È stata moglie di Sam Neill in Ore 10 calma piatta(1988)
di Philip Noyce, pericolosa e perfida aspirante giornalista TV in Da
Morire (1995) di Gus Van Sant, una
romantica donna americana in Ritratto di Signora (1996)
di Jane Campion, scienziata che vive pericolosamente in The
Peacemakers (1997) di Mimi Leder, moglie insoddisfatta di
Tom Cruise (con il quale è stata sposata per 10 anni e dal quale
ha divorziato recentemente) nell'ultimo capolavoro di Stanley Kubrick
Eyes Wide Shut
(1999), madre instabile in The
Others di Alejandro Amenabar, Sposa comprata su Internet in
Birthday Girl
di Jezz Butterworth (2001); irriconoscibile Virginia Woolf in The
Hours di Stephen Daldry (2002).
Ewan McGregor,
classe 1971, scozzese. Deve la sua fama a due film di Robert Carlyle,
Piccoli Omicidi tra amici (1995) e il cult movie Trainspotting
(1996). È stato un calligrafo poliglotta in I racconti del
cuscino (1996) di Peter Greenway, giovane Obi-Wan Kenobi in Star
Wars - La minaccia fantasma (1999 di George Lucas) e in Star
Wars - L'attacco dei cloni (2002).
John Leguizamo,
classe 1964, nato in Colombia e cresciuto negli Stati Uniti. È
uno degli attori ispanici + apprezzati di Hollywood. Ha vestito i succinti
panni di drag-queen ispanica in A Wong Foo grazie di tutto, Julie
Newmar (1995) di Beeban Kidron, piccolo mafioso ispanico in Carlito's
Way (1993) di Brian de Palma, il principe Tebaldo in Romeo
e Giulietta (1996) di Baz Luhrmann, bullo di Brooklyn in S.O.S.
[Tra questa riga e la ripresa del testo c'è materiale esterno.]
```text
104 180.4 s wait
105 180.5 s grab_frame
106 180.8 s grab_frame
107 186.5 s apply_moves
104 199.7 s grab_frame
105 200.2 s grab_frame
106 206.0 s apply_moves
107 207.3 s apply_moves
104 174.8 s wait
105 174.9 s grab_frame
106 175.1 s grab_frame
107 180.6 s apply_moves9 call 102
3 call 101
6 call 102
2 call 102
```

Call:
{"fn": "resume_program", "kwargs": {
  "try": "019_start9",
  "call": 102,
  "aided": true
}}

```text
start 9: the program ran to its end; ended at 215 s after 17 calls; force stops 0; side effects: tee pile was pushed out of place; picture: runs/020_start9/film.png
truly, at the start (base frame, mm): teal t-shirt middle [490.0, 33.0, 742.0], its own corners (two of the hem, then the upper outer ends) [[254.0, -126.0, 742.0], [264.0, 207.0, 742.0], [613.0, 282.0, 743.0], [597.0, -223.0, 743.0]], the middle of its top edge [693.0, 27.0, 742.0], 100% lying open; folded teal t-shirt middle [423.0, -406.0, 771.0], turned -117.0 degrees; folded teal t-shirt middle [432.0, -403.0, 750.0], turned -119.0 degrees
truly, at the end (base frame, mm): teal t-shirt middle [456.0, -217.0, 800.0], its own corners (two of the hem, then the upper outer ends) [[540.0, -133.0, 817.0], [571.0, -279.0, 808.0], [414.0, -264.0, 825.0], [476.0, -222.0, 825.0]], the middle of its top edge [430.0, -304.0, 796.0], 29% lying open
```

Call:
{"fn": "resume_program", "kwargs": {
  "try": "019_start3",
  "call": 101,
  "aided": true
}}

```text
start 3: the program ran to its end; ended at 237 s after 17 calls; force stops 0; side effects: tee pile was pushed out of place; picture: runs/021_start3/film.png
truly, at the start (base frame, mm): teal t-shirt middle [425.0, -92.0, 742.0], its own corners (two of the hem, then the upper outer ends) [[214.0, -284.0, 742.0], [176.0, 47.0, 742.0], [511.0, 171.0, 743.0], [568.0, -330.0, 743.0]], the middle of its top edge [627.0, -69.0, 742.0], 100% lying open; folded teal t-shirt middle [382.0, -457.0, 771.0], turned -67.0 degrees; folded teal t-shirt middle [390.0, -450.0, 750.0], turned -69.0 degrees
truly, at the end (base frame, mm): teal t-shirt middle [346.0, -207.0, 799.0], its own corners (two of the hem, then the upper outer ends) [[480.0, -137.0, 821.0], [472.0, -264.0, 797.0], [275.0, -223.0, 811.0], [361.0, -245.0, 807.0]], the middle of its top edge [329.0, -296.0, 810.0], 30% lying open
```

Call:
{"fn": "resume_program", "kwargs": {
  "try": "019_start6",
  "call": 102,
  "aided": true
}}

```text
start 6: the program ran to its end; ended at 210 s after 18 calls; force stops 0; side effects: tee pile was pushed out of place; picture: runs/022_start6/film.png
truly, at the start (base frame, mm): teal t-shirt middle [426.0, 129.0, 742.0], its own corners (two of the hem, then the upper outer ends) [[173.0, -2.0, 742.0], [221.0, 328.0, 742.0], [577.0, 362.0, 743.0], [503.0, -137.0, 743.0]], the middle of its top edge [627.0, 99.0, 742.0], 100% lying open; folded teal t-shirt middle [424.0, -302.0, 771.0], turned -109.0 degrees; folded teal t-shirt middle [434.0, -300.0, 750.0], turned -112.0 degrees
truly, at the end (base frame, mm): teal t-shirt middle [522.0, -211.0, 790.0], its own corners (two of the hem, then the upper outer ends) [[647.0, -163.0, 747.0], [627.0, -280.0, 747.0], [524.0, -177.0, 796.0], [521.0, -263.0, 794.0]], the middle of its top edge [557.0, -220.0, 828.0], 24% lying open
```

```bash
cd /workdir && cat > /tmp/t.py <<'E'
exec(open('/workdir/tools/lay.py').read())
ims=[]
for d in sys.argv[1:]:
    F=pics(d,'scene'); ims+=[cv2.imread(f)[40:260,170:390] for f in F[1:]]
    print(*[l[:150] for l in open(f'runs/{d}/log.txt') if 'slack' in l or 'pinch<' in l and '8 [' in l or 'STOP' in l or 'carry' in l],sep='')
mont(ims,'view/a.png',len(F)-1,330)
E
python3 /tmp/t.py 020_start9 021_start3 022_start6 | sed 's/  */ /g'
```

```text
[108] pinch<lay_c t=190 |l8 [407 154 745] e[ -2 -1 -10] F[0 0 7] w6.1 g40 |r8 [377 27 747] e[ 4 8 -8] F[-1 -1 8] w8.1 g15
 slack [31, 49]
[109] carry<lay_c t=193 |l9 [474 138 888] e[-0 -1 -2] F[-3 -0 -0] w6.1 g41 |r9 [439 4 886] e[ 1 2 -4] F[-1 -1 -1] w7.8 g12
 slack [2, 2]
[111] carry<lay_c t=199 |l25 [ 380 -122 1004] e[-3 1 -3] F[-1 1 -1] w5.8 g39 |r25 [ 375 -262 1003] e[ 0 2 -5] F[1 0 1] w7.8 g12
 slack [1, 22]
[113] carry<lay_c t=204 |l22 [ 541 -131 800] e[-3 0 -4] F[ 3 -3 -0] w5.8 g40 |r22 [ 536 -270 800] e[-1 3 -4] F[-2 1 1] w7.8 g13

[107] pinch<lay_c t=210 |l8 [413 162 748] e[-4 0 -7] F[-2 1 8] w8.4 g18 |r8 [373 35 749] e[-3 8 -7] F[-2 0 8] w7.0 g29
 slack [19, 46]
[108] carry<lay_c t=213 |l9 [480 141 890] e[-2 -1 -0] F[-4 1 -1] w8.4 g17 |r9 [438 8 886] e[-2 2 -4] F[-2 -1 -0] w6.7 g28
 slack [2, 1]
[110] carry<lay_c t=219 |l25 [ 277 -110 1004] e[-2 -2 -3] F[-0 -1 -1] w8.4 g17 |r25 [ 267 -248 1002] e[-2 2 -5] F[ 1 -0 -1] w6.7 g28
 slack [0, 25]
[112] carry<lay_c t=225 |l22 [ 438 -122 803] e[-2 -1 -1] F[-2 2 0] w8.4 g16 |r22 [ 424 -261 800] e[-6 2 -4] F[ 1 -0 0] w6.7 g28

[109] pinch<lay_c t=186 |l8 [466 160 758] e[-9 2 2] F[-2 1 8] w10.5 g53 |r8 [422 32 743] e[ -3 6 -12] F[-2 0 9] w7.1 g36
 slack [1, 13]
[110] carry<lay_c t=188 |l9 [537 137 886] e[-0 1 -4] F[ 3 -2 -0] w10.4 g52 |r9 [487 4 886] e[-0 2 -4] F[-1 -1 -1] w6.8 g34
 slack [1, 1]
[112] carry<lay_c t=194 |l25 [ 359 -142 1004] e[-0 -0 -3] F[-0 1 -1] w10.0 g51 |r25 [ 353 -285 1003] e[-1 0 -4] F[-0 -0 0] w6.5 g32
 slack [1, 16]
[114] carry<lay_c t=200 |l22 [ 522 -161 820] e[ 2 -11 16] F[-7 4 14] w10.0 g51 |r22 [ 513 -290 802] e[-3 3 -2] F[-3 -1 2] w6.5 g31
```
Summer Of Sam (1999) di Spike Lee.
Appunti
di viaggio.
Le riprese sono durarono sei mesi tra Australia e Spagna. La Parigi della
Belle Epoque fu ricostruita negli studi Fox di Sidney. Dove lo scenografo
non poté intervenire, ci pensò il computer. A causa di un
infortunio della protagonista, avvenuto negli studi australiani, fu necessario
interrompere le riprese per poi riprenderle in Spagna, dove la Kidman si
divise tra il set di Moulin Rouge! e quello di The
Others. Moulin Rouge! non è nè il remake dell'omonima
pellicola diretta da John Huston nel 1952 nè quello di French
Can Can di Renoir del 1954.
Nell'intenzione del regista australiano, Moulin Rouge completerebbe
la trilogia del cosidetto Sipario Rosso iniziata nel
1992 con Ballroom e continuata nel 1996 con Romeo e
Giulietta. Le storie della trilogia sono molto vicine al mito di
Orfèo: il protagonista è sempre un giovane uomo idealista
con il cuore traboccante di buoni sentimenti, che lotta in un mondo crudele
per imporre l'amore e salvare coloro che ama. Moulin Rouge! costato 60 milioni di dollari nel 2002 ha vinto
tre Oscar (anche troppi!): migliori costumi, migliori scenografie e miglior
attore non protagonista, Jim Broadbent.
Bellissima ricostruzione d'epoca con in + la tisi e i poco austeri costumi
della protagonsita che fanno tanto Traviata di Giuseppe Verdi.
Ispirazione ai musical di Hollywood degli anni '40, colonna sonora composta
prevalentemente da canzoni pop di Elton John, U2, David Bowie, Madonna,
Gloria Gaynor, Nirvana, Queen solo per citarne alcuni! Regia da videoclip!
Il risultato? Un vero pasticcio! Un film senza capo né coda! La +
grande delusione della stagione. Inizialmente si è affascinati dalla
Montmartre di Luhrmann, ma poi le vorticose carrellate del cineasta australiano
e il Can Can al ritmo dei Nirvana e di David Bowie finiscono solo per annoiare
lo spettatore. E poi una sceneggiatura da telenovela e attori di talento
che invano ce la mettono tutta: Nicole Kidman canterebbe e ballerebbe benino
e lo stesso Ewan Mc Gregor peccato che le canzoni pop non si incastrino
per niente con l'ambientazione Belle Epoque.
La candidatura all'Oscar di Nicole Kidman lascia veramene esterefatti perché
Moulin Rouge! non è assolutamente la sua performance migliore: la
bella australiana in precedenza ha fatto di meglio come Eyes
Wide Shut e il bellissimo thriller The
Others. Mescolare classico e moderno è lo sport preferito
di Luhrmann. Il cineasta con Romeo e Giulietta, era riuscito
ad ambientare la celebre tragedia di Shakespeare nell'America di oggi facendole
prendere i risvolti di uno scontro contemporaneo tra gang rivali senza tradire
assolutamente la classicità del Bardo. Peccato che con Moulin Rouge
non sia riuscito a fare il bis.
La cosa migliore del del film? I titoli di coda.